A July edition of The Electrical Journal covered Brown's appearance before the New York Board of Electrical Control and the debate in technical societies over the merits of DC and AC, noting that:

The battle of the currents is being fought this week in New York.

At a July meeting Board of Electrical Control, Brown's criticisms of AC and even his knowledge of electricity was challenged by other electrical engineers, some of whom worked for Westinghouse. At this meeting, supporters of AC provided anecdotal stories from electricians on how they had survived shocks from AC at voltages up to 1000 volts and argued that DC was the more dangerous of the two.

====Brown's demonstrations====
Brown, determined to prove alternating current was more dangerous than direct current, at some point contacted Thomas Edison to see if he could make use of equipment to conduct experiments. Edison immediately offered to assist Brown in his crusade against AC companies. Before long, Brown was loaned space and equipment at Edison's West Orange, New Jersey laboratory, as well as laboratory assistant Arthur Kennelly.

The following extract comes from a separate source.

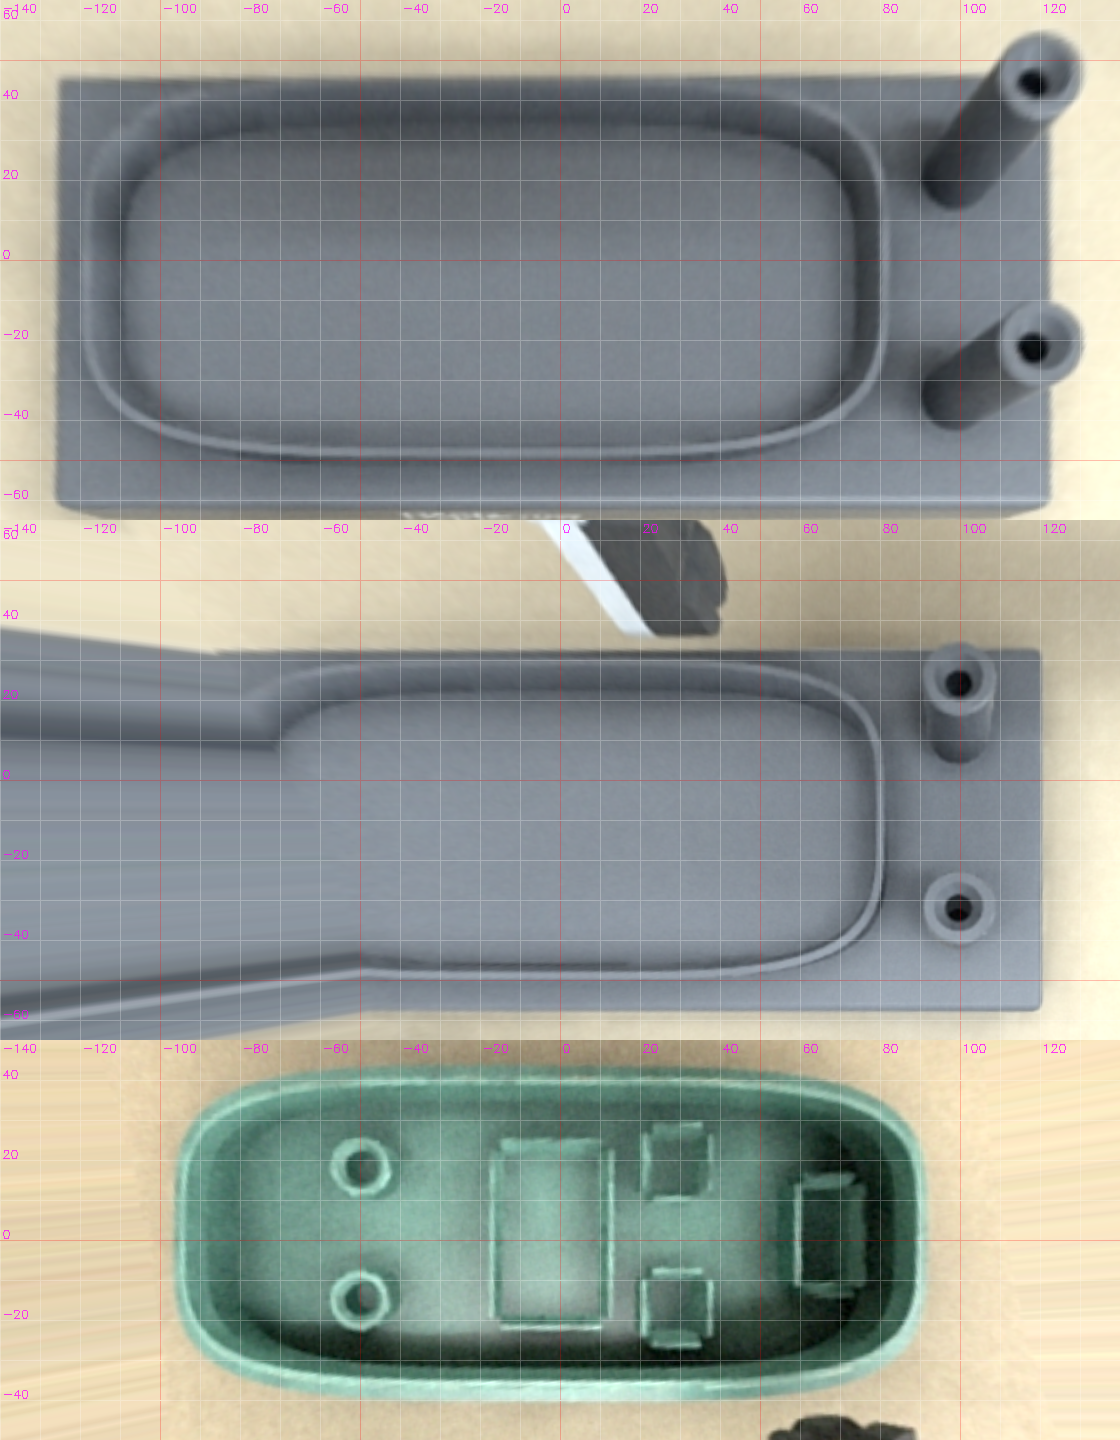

Brown paid local children to collect stray dogs off the street for his experiments with direct and alternating current. After much experimentation killing a series of dogs, Brown held a public demonstration on July 30 in a lecture room at Columbia College. With many participants shouting for the demonstration to stop and others walking out, Brown subjected a caged dog to several shocks with increasing levels of direct current up to 1,000 volts, which the dog survived. Brown then applied 330 volts of alternating current which killed the dog. Four days later he held a second demonstration to answer critics' claims that the DC probably weakened the dog before it died. In this second demonstration, three dogs were killed in quick succession with 300 volts of AC. Brown wrote to a colleague that he was sure this demonstration would get the New York Board of Electrical Control to limit AC installations to 300 volts. Brown's campaign to restrict AC to 300 volts was unsuccessful but legislation did come close to passing in Ohio and Virginia.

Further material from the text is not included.